E a ascensão da agricultura cerca de 10.000 anos atrás coincide com a mudança climática após o fim da última glaciação. Alguns cientistas teorizaram que o gelo recuado tornava mais fácil, ou até mesmo necessário, para os humanos domesticarem plantas no Oriente Próximo. Mas alguns sinais mistos também existem. Expansões posteriores do cérebro humano inicial - saltos menores, mas ainda significativos - parecem ter ocorrido durante períodos de clima relativamente estável, diz Maslin.
Outros pesquisadores sugerem que a mudança climática antiga agiu sobre os seres humanos de uma forma mais semelhante às adaptações evolutivas observadas em outros animais e plantas. John Stewart, da Universidade de Bournemouth, acredita que a mudança do clima provavelmente levou as pessoas à paisagem do que é hoje a Europa e a Ásia, isolando algumas populações e criando condições que podem levar a mudanças evolutivas e ao surgimento de novas espécies.
Estudos mostraram que eras glaciais passadas podem ter forçado espécies como o ouriço em áreas menores, ou refúgios, onde poderiam sobreviver. Essas espécies não eram geneticamente iguais quando emergiram e se expandiram quando seu clima preferido retornou. Se esses processos agissem da mesma maneira em homininos, os neandertais e os denisovanos podem ter surgido de grupos primitivos, como o Homo heidelbergensis, quando se isolaram em bolsões pequenos e habitáveis do hemisfério norte gelado.
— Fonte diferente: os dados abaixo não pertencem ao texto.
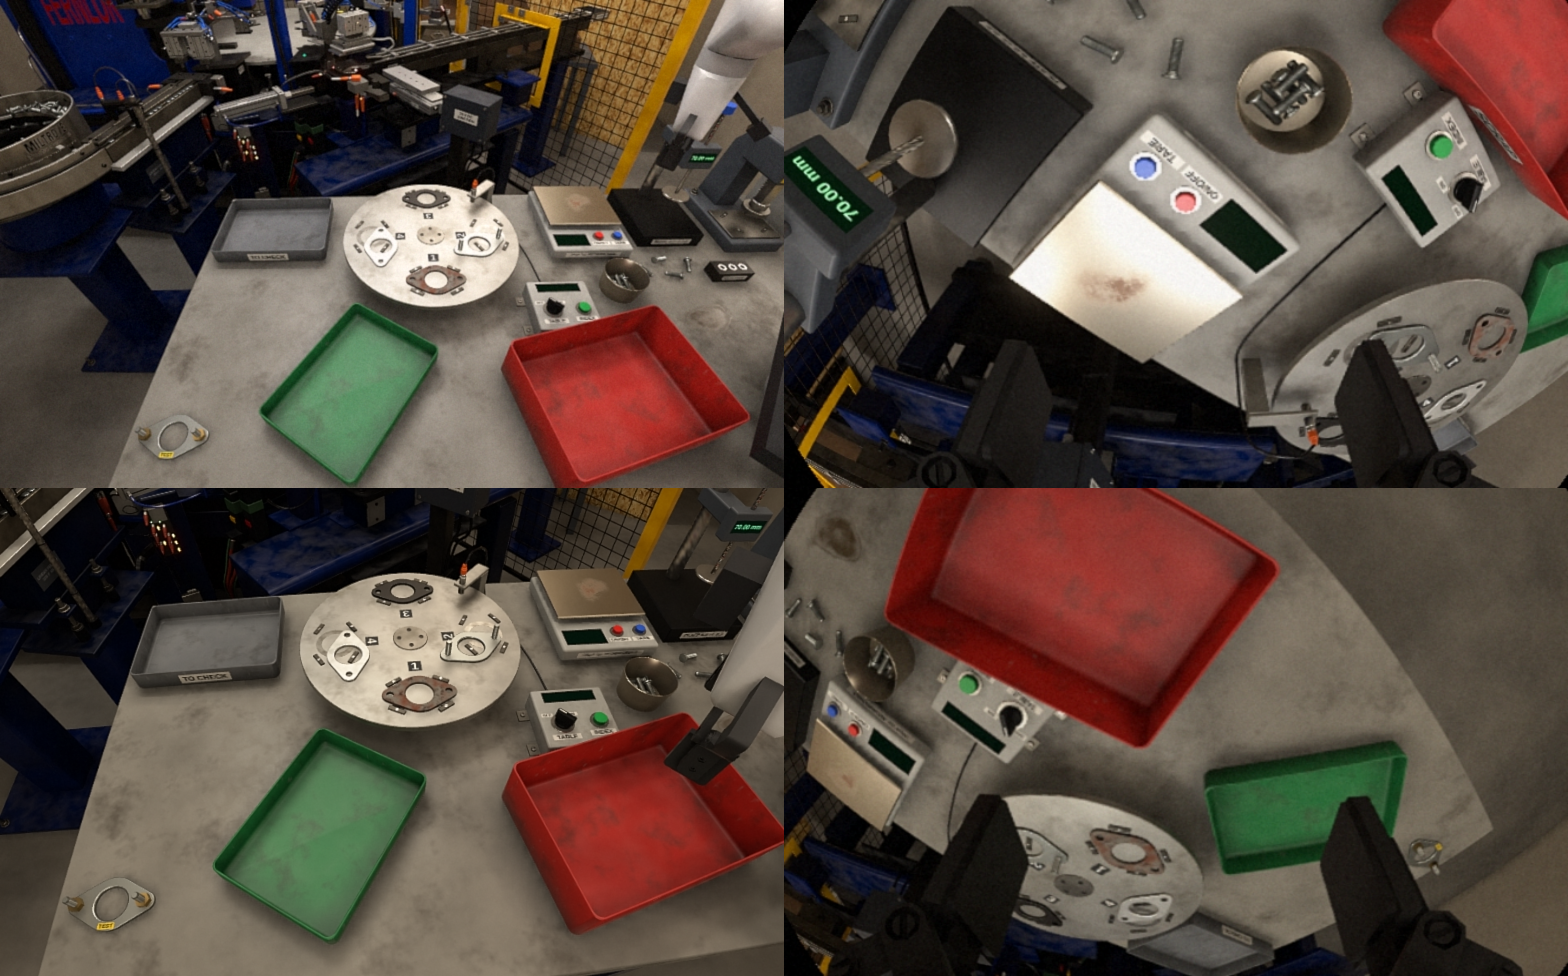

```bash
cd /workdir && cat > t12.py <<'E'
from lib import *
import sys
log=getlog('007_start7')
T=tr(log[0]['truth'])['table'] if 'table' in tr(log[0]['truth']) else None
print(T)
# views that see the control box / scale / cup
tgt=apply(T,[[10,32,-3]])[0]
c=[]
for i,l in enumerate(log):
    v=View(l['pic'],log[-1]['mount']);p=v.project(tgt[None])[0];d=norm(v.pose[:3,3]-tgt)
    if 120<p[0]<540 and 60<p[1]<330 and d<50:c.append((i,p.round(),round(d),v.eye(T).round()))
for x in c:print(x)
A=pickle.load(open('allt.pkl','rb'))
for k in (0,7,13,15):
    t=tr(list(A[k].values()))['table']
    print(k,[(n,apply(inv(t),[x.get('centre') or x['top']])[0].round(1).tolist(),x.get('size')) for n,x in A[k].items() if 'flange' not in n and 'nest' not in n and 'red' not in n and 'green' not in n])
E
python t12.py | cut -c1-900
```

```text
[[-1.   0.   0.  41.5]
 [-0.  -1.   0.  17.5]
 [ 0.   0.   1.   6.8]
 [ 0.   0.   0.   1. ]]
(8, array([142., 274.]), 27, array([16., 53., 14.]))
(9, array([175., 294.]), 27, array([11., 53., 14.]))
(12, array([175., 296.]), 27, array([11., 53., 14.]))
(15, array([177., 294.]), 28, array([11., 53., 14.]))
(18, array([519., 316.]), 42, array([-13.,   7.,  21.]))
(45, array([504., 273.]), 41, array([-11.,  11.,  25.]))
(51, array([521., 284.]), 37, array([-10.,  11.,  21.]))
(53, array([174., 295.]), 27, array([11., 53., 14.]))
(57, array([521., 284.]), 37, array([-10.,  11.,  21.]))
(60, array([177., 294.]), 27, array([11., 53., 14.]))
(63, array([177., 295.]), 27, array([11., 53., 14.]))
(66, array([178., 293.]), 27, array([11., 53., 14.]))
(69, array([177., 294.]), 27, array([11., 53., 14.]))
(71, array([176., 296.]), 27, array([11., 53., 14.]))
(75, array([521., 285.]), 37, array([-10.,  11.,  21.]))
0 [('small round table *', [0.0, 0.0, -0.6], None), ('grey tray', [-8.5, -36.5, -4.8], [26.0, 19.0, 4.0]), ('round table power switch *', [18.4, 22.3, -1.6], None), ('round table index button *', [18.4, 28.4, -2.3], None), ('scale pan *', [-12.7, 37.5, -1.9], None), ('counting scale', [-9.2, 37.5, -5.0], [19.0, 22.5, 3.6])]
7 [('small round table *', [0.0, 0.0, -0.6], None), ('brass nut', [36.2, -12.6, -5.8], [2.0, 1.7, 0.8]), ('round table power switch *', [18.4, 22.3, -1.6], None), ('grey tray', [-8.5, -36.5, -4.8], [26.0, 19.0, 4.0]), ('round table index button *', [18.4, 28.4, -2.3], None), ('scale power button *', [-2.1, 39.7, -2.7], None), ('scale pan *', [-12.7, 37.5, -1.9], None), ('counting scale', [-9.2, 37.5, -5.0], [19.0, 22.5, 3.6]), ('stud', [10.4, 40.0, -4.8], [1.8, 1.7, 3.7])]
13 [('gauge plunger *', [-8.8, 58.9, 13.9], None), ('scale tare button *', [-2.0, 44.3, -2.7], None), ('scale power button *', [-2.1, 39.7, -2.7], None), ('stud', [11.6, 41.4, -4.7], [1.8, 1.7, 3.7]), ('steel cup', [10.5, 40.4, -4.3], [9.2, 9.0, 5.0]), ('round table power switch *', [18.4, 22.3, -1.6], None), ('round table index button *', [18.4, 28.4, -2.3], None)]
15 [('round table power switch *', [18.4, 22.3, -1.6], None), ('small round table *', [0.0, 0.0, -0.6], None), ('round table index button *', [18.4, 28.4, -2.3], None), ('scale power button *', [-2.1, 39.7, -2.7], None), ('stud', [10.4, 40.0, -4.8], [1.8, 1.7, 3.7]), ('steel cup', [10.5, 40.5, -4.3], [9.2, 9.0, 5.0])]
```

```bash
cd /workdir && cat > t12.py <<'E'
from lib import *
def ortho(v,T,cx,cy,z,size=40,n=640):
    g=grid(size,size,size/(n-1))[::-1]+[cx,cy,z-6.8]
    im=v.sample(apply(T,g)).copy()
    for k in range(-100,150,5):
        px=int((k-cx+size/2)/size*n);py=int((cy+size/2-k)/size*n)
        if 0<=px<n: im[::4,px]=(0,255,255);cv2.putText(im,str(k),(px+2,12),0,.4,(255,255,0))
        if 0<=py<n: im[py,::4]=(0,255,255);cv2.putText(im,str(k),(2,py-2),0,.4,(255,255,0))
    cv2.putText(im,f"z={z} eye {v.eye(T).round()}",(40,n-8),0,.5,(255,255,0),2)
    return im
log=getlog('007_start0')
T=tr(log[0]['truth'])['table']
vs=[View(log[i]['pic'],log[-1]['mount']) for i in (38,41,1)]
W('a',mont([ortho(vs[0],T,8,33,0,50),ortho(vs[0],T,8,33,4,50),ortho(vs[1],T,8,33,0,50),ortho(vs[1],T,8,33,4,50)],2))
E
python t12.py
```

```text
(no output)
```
"Nós olhamos para outros organismos e como eles se adaptaram durante os últimos ciclos interglaciais", diz Stewart, referindo-se ao trabalho feito com Chris Stringer, do Natural History Museum, em Londres. “Alguns padrões parecem ocorrer quando você olha para a disseminação geográfica e para a genética, e nós olhamos para os seres humanos com essa mesma luz. Se acreditamos na evolução orgânica, não devemos inventar novos processos para seres humanos ou tratá-los como um caso especial. Nós devemos encaixá-los neste quadro maior ”.
O processo pode não funcionar da mesma maneira em locais mais próximos do Equador, onde a mudança climática talvez não seja tão extrema, acrescenta Stewart. E ele acredita que sua teoria não é mutuamente exclusiva com o tipo de seleção de variabilidade que Rick Potts, Peter deMenocal e outros defendem.
“Mas eu acho que, para mim, a seleção de variabilidade não é um mecanismo para criar uma nova espécie. É mais um mecanismo para fazer uma linhagem bem sucedida que pode se espalhar e permitir que ela lide com muitos cenários diferentes ”, diz Stewart. “Para fazer duas espécies de uma, eu acho que você precisa desse tipo de isolamento geográfico que foi impulsionado pelo clima.” Ainda assim, ele diz, “não há dúvida sobre isso - os humanos são capazes de lidar com muitas coisas diferentes, e algo na evolução deve ter feito isso.